NAFTA at Ten: World Bank Study Found to be Flawed
Wrong Data Leads to Erroneous Conclusion
For Immediate Release: March 1, 2004
Contact: Debi Kar, 202-387-5080
A new study from the Center for Economic & Policy Research (CEPR), "NAFTA at Ten: The Recount" by Mark Weisbrot, David Rosnick, and Dean Baker, finds serious flaws in the World Bank's study of NAFTA, released in December 2003 on the 10th anniversary of the trade agreement, therefore calling into question the Bank's conclusion that NAFTA increased GDP growth in Mexico.
The World Bank recently released a study, marking the tenth anniversary of the NAFTA agreement, that focused on the agreement's impact on Mexico's development. This study included a widely cited section that tested the effect that NAFTA had on Mexico's per capita GDP growth. The test used in the study found that NAFTA increased Mexico's per capita GDP by an extra 4-5 percentage points by the end of 2002.
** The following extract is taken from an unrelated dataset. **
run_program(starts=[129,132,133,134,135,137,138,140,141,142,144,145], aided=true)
This paper examines the basis for this result. It shows that the per capita GDP data used for the World Bank's test is widely out of line with per capita GDP data from all authoritative sources, including the Penn World Tables, the OECD, and the International Monetary Fund's World Economic Outlook. The per capita GDP ratios used in the World Bank study imply that the United States had a per capita GDP of nearly $21,000 in 2000. This is approximately one-third below the level estimated by these other sources, which place the United States' per capita GDP in 2000 at no less than $31,000.
When data from these other sources is used in the same regression that appears in the World Bank study, the result is reversed. In nearly every specification, the regression results indicate that NAFTA slowed the rate of growth in Mexico.
While this test cannot be viewed as conclusive, it is worth noting that when generally accepted data are used in the World Bank's test, the results show that NAFTA reduced growth in Mexico -- the opposite of the results obtained by the World Bank study.